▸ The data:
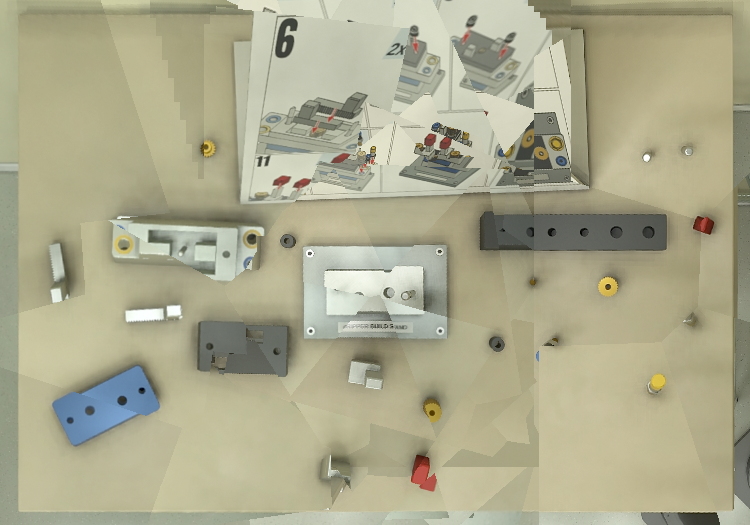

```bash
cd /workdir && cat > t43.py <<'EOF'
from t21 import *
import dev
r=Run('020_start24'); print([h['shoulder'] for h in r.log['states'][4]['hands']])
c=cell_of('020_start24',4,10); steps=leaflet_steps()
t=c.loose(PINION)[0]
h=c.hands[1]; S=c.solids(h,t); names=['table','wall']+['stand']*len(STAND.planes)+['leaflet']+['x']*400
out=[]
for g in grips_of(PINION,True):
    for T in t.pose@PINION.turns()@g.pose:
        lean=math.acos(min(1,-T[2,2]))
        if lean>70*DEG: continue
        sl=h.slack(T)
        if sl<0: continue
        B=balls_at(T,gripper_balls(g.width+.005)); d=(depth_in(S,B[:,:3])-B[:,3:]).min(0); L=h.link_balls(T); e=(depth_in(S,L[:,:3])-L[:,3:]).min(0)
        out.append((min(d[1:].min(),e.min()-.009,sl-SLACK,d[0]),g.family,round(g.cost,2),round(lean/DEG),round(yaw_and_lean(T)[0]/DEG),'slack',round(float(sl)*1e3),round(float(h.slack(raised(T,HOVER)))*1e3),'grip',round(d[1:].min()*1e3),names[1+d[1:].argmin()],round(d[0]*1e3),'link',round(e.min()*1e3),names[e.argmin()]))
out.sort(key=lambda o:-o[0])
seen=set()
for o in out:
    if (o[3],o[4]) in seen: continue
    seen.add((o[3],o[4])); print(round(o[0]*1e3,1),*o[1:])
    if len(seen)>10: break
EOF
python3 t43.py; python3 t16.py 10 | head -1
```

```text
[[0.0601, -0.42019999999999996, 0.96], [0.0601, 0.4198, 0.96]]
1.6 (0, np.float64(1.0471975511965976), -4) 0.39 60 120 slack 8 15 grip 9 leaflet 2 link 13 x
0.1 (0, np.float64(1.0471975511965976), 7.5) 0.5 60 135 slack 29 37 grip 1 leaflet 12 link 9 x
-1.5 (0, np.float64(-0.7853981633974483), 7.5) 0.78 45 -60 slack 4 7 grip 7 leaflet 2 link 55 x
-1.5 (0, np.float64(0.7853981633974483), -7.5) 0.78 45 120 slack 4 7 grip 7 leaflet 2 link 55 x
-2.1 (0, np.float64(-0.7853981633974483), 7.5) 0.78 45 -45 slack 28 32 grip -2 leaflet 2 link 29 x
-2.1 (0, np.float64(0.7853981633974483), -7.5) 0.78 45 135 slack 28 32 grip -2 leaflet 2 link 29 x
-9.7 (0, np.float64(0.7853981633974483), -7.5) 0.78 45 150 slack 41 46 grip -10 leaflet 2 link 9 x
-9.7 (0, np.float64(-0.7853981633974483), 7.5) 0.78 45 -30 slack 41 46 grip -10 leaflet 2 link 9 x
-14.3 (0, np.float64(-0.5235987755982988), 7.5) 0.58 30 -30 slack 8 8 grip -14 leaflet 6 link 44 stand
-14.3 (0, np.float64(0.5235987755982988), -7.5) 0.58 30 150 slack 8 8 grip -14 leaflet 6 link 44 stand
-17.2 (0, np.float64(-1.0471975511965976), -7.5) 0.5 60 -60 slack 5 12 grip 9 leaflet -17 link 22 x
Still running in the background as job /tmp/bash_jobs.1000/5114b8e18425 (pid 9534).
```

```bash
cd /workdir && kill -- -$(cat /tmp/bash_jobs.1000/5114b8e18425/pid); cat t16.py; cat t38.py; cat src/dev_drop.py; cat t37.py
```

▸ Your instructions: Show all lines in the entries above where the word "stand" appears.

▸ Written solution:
h=c.hands[1]; S=c.solids(h,t); names=['table','wall']+['stand']*len(STAND.planes)+['leaflet']+['x']*400
-14.3 (0, np.float64(-0.5235987755982988), 7.5) 0.58 30 -30 slack 8 8 grip -14 leaflet 6 link 44 stand
-14.3 (0, np.float64(0.5235987755982988), -7.5) 0.58 30 150 slack 8 8 grip -14 leaflet 6 link 44 stand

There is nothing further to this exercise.